矯正治療の治療期間を短くする方法の1つとして、「スピード矯正」があります。
スピード矯正とは、矯正治療を行う際に、「歯周外科(ししゅうげか)」を併用する方法です。矯正治療中に歯周外科を行うことで、治療期間を大きく短縮することができるのです。
ここでは、歯周外科を行うことで、矯正の治療期間を短縮できる理由について説明します。
スピード矯正で行う歯周外科
スピード矯正とは、ブラケットとワイヤーを用いて行う通常の矯正治療に、「歯周外科(ししゅうげか)」を併用する方法です。
スピード矯正で行う歯周外科は、歯を支える部分の骨に、小さな穴を複数あけたり、切れ込みを加えたりする処置のことです。当然、部分麻酔を十分に行ったうえで、一旦、歯ぐきを剥(は)いだ状態で、これらのことを行います。

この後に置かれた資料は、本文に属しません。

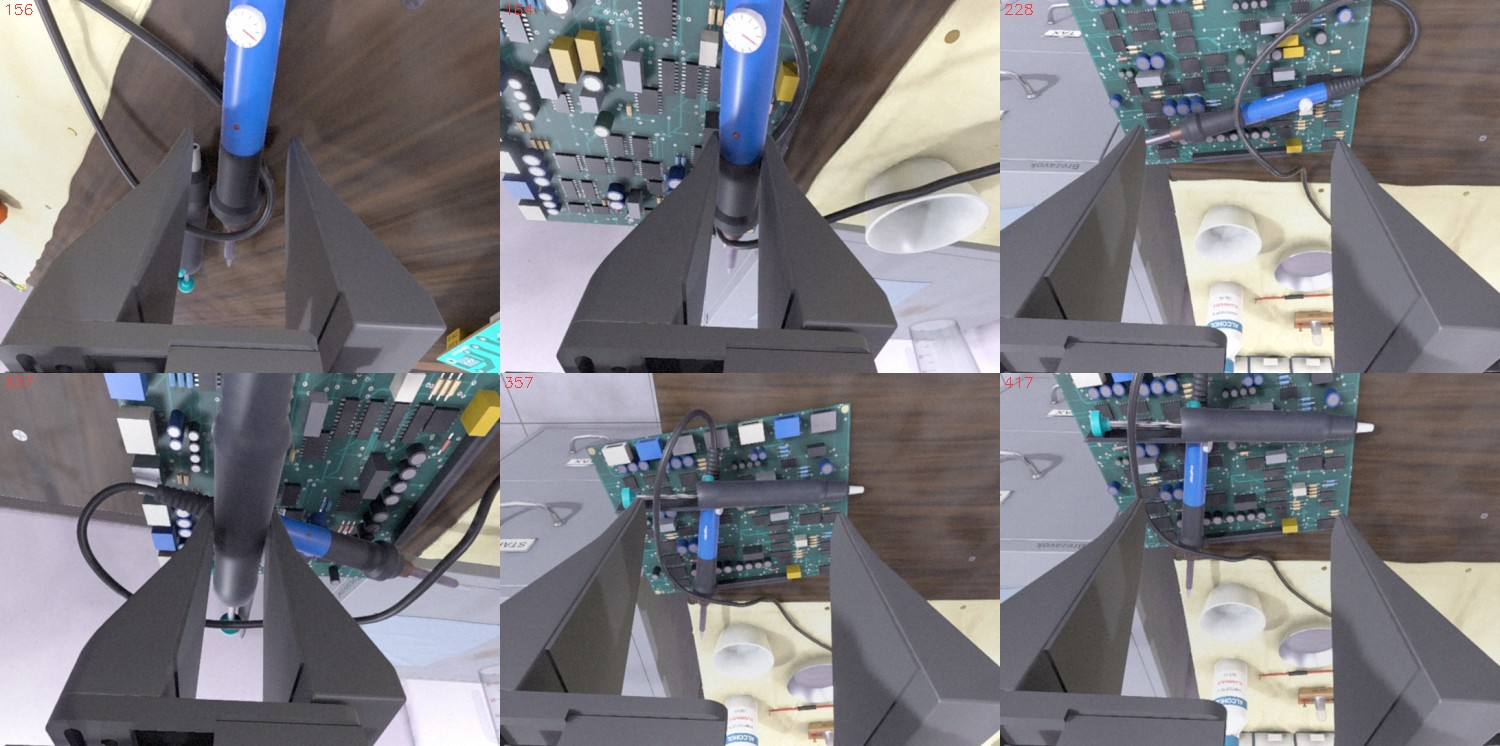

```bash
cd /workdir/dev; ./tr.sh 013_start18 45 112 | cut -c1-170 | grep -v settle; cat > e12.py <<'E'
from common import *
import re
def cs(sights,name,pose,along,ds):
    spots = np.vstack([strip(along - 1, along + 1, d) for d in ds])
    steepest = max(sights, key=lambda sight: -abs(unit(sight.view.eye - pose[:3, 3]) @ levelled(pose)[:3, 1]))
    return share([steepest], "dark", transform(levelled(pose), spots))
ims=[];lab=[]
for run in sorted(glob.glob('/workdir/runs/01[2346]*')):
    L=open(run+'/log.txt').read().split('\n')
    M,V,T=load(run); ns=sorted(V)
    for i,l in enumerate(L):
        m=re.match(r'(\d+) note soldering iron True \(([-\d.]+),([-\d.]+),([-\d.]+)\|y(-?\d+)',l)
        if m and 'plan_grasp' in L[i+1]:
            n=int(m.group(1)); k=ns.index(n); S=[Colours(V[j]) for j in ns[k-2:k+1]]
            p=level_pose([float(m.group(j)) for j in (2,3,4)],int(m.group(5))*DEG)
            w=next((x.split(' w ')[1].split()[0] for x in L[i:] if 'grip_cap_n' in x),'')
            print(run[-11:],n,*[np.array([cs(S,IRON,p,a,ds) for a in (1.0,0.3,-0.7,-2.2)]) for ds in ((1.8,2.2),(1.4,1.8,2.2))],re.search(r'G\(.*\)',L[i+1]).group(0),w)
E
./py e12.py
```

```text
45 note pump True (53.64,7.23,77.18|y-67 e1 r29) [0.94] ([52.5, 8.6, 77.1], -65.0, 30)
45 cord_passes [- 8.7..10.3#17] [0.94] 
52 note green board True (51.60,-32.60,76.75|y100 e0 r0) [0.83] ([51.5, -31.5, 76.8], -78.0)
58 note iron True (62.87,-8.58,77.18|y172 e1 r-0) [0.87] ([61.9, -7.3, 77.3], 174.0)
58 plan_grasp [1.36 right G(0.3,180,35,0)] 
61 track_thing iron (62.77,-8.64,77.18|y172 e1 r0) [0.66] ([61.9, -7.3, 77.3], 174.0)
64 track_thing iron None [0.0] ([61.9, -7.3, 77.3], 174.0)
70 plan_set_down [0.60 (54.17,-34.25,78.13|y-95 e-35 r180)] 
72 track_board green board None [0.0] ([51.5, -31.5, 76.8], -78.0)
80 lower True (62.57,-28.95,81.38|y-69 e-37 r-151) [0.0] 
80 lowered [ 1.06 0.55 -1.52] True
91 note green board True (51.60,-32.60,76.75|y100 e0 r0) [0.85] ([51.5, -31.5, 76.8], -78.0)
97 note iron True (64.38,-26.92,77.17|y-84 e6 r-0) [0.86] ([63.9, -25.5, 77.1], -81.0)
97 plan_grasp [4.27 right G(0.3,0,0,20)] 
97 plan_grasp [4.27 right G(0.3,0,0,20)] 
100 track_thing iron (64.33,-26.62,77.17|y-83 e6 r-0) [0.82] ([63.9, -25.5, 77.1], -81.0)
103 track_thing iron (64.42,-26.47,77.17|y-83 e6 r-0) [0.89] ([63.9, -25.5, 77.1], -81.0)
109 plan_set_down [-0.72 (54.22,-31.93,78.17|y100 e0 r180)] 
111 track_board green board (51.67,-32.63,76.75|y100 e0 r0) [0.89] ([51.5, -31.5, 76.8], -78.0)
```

では、なぜ、歯周外科を併用することで、矯正治療の治療期間を大きく短縮することができるのでしょうか?
なぜなら、歯周外科を行うことによって、歯を支える部分の骨が特殊な反応を示すからなのです。
歯周外科による反応
歯を支える部分の骨に、小さな穴を複数開けたり、切れ込みを加えたりすると、骨の中の成分が一時的に変化することが分かっています。
つまり、歯周外科で骨に部分的な損傷を与えると、骨に含まれるカルシウムの量が大きく低下するのです。これは、歯を支える骨が、「骨粗鬆症(こつそしょうしょう)」と同じ状態になったことを意味します。
骨粗鬆症とは、老化によって骨の中のカルシウム量が低下し、骨がもろく、柔らかくなってしまう現象のことです。
このように、歯の周囲の骨が骨粗鬆症と同じ状態になることで、骨の強度が低下し、歯が従来よりも早く動くようになるのです。
スピード矯正とは、矯正治療中に歯周外科を行うことで、骨粗鬆症の状態を人工的につくりだす方法だったのです。
実際に、スピード矯正を行った事例
以前、わたしが運営するクリニックに、八重歯の治療を希望する女性が矯正相談にきました。
彼女は、短期間で歯並びを改善したいと強く望んでいました。なぜなら、彼女は、歯並びを整えたうえで、婚活することを考えていたからです。
そこで、わたしはスピード矯正を行うことにしました。実は、彼女は、当院に勤務するスタッフの高校時代の同級生です。
そのスタッフから、あらかじめスピード矯正について情報を得たうえで、矯正相談に来たのです。
歯の表面にブラケットをつけて治療を行った結果、7ヶ月後には予定通り、彼女の歯並びをキレイに整えることができました。
ただし、歯周外科を行った後からは、彼女には、2週間毎に通院してもらい、装置を調整することをお願いしまいます。
歯周外科でも痛みがなく、希望通り短期間で治療を終えることができたことで、彼女は非常に喜んでいます。
まとめ
矯正治療の際、適切に歯周外科を併用することで、治療期間を大幅に短縮することができます。ただし、すべての歯科医院で、このスピード矯正が受けられるわけではないので注意が必要です。
よって、短期間で行う矯正治療を希望する方は、まず、スピード矯正において実績のある歯科医院を見つけることが大切です。
そして、そのようなスピード矯正が受けられる歯科医院を選択したうえで、矯正相談に行くようにしてください。